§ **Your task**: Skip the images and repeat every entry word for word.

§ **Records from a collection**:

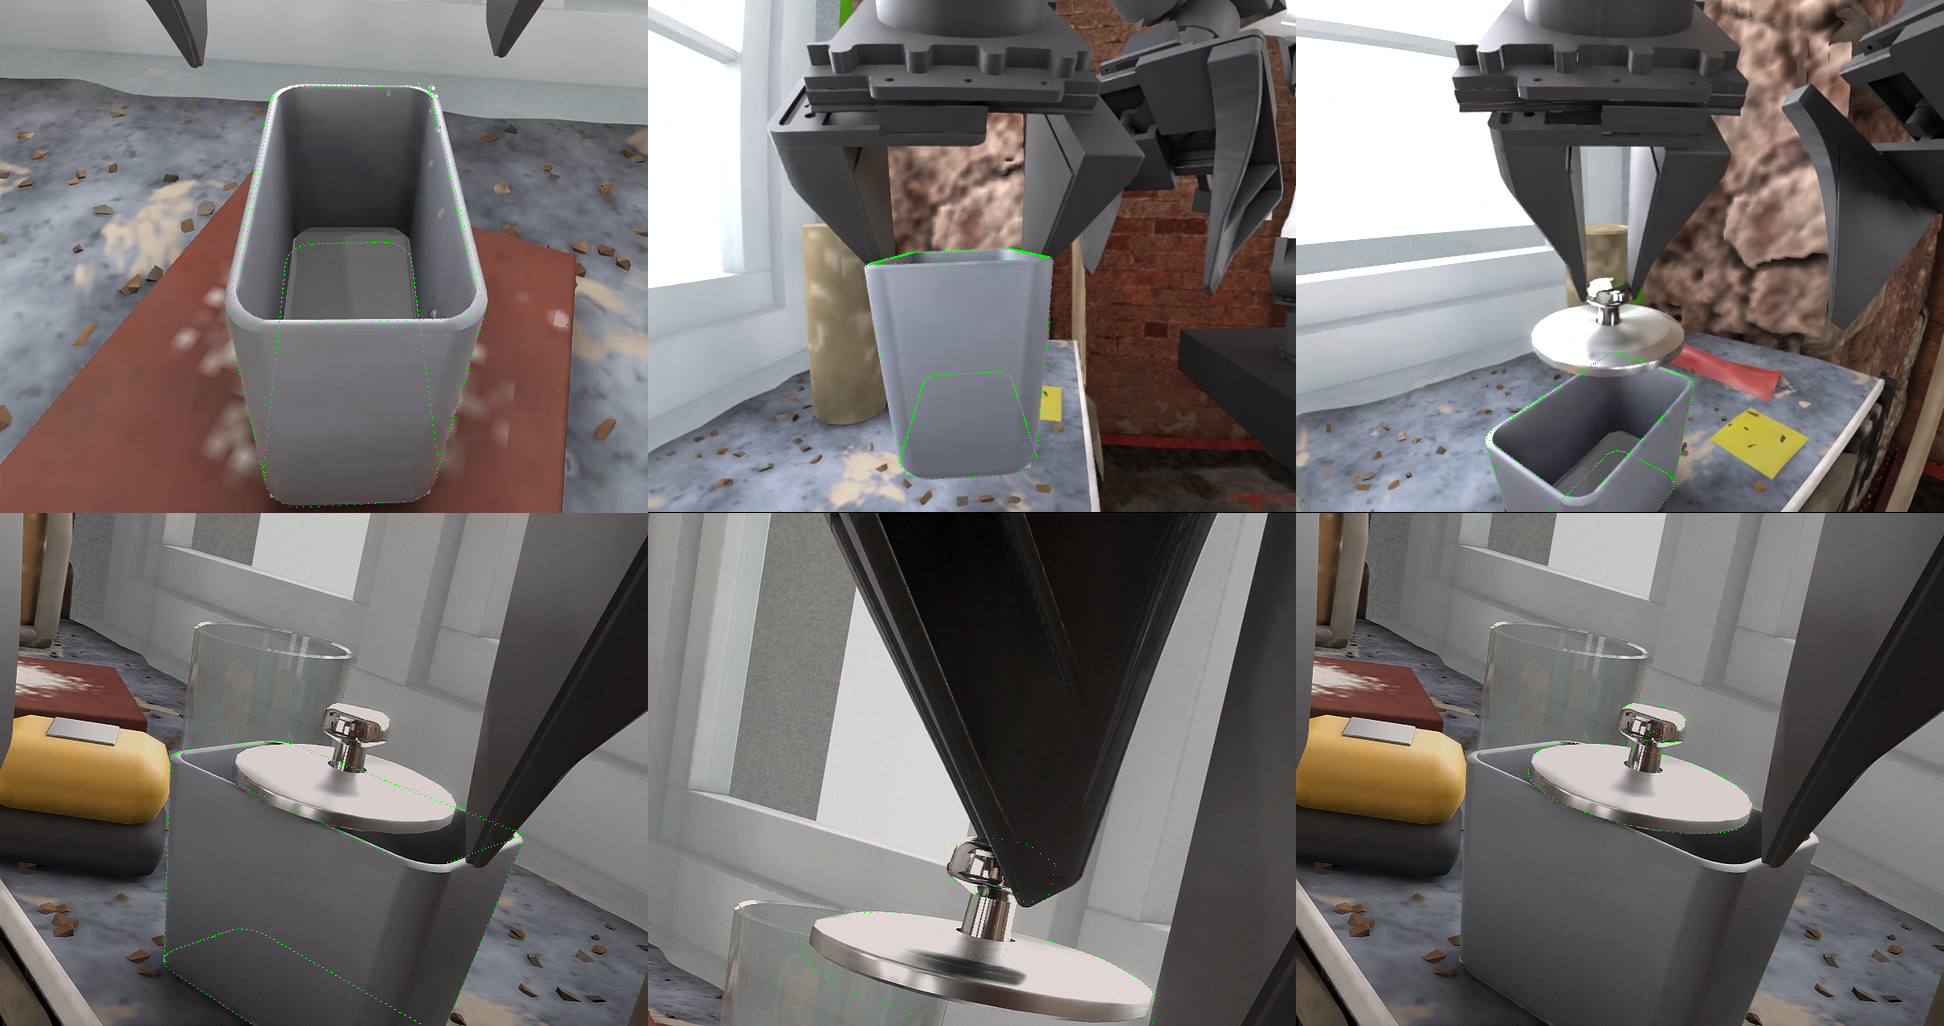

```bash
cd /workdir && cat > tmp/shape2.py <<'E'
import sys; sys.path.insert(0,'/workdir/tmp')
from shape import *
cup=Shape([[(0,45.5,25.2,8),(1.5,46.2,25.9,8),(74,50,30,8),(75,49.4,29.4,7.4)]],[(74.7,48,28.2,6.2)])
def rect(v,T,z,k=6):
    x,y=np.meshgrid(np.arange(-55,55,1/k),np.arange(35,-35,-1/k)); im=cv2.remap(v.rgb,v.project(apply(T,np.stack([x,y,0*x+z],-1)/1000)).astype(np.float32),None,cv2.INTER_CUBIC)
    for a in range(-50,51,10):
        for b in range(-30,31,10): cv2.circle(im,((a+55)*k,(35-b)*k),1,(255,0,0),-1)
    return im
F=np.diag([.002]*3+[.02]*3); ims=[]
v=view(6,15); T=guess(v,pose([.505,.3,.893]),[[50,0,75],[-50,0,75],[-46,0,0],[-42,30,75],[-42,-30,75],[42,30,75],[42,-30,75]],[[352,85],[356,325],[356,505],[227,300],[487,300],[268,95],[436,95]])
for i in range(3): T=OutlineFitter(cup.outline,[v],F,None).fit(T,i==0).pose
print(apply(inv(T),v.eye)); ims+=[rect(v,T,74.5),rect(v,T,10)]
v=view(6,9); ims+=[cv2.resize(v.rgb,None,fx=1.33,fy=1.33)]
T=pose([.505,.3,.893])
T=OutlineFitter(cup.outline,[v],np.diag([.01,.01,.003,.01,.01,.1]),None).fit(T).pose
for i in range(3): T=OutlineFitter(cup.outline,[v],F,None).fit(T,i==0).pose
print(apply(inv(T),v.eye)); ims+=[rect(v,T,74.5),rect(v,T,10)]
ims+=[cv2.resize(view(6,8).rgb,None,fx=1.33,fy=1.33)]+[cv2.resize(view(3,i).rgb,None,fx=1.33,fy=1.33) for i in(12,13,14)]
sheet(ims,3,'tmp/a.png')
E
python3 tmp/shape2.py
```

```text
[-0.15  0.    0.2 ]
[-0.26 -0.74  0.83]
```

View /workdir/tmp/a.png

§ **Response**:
```bash
cd /workdir && cat > tmp/shape2.py <<'E'
import sys; sys.path.insert(0,'/workdir/tmp')
from shape import *
cup=Shape([[(0,45.5,25.2,8),(1.5,46.2,25.9,8),(74,50,30,8),(75,49.4,29.4,7.4)]],[(74.7,48,28.2,6.2)])
def rect(v,T,z,k=6):
    x,y=np.meshgrid(np.arange(-55,55,1/k),np.arange(35,-35,-1/k)); im=cv2.remap(v.rgb,v.project(apply(T,np.stack([x,y,0*x+z],-1)/1000)).astype(np.float32),None,cv2.INTER_CUBIC)
    for a in range(-50,51,10):
        for b in range(-30,31,10): cv2.circle(im,((a+55)*k,(35-b)*k),1,(255,0,0),-1)
    return im
F=np.diag([.002]*3+[.02]*3); ims=[]
v=view(6,15); T=guess(v,pose([.505,.3,.893]),[[50,0,75],[-50,0,75],[-46,0,0],[-42,30,75],[-42,-30,75],[42,30,75],[42,-30,75]],[[352,85],[356,325],[356,505],[227,300],[487,300],[268,95],[436,95]])
for i in range(3): T=OutlineFitter(cup.outline,[v],F,None).fit(T,i==0).pose
print(apply(inv(T),v.eye)); ims+=[rect(v,T,74.5),rect(v,T,10)]
v=view(6,9); ims+=[cv2.resize(v.rgb,None,fx=1.33,fy=1.33)]
T=pose([.505,.3,.893])
T=OutlineFitter(cup.outline,[v],np.diag([.01,.01,.003,.01,.01,.1]),None).fit(T).pose
for i in range(3): T=OutlineFitter(cup.outline,[v],F,None).fit(T,i==0).pose
print(apply(inv(T),v.eye)); ims+=[rect(v,T,74.5),rect(v,T,10)]
ims+=[cv2.resize(view(6,8).rgb,None,fx=1.33,fy=1.33)]+[cv2.resize(view(3,i).rgb,None,fx=1.33,fy=1.33) for i in(12,13,14)]
sheet(ims,3,'tmp/a.png')
E
python3 tmp/shape2.py
```

```text
[-0.15  0.    0.2 ]
[-0.26 -0.74  0.83]
```

View /workdir/tmp/a.png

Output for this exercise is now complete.